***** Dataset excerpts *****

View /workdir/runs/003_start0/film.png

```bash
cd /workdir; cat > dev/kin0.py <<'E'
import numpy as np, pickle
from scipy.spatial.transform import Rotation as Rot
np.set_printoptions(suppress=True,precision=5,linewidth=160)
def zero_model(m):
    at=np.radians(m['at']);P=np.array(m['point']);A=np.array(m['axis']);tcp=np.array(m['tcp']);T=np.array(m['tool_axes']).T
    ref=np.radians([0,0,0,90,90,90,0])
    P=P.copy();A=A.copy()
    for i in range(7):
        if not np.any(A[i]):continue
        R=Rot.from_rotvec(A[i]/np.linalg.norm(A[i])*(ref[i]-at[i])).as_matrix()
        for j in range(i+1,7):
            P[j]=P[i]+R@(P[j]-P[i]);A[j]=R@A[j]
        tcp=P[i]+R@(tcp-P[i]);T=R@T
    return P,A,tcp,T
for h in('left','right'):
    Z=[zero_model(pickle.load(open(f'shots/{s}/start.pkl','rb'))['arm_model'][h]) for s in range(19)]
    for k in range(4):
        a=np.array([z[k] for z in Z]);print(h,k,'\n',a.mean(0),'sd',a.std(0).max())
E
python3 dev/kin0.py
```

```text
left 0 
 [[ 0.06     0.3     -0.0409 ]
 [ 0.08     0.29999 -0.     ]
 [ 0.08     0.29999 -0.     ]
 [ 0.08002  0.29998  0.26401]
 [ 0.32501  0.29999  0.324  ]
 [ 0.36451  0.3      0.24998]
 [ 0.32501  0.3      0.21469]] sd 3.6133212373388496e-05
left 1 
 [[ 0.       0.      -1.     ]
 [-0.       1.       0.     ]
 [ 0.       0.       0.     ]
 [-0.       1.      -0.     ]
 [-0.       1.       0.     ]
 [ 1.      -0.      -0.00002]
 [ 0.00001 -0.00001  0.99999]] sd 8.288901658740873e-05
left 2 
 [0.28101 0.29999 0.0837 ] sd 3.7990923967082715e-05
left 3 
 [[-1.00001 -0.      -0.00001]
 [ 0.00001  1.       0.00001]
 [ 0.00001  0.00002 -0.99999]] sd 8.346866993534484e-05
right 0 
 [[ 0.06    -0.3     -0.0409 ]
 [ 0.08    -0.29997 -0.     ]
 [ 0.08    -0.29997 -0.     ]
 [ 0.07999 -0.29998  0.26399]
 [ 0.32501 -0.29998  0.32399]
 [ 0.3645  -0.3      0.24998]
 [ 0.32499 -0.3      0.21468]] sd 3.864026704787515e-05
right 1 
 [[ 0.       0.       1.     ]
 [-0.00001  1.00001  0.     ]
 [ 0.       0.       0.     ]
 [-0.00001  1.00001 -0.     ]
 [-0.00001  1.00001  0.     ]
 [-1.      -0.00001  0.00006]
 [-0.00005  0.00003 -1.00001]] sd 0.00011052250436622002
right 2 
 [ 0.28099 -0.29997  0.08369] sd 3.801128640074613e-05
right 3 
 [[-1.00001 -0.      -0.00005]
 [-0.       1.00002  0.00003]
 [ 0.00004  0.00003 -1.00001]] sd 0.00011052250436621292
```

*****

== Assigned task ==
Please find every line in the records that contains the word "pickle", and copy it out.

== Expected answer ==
import numpy as np, pickle
    Z=[zero_model(pickle.load(open(f'shots/{s}/start.pkl','rb'))['arm_model'][h]) for s in range(19)]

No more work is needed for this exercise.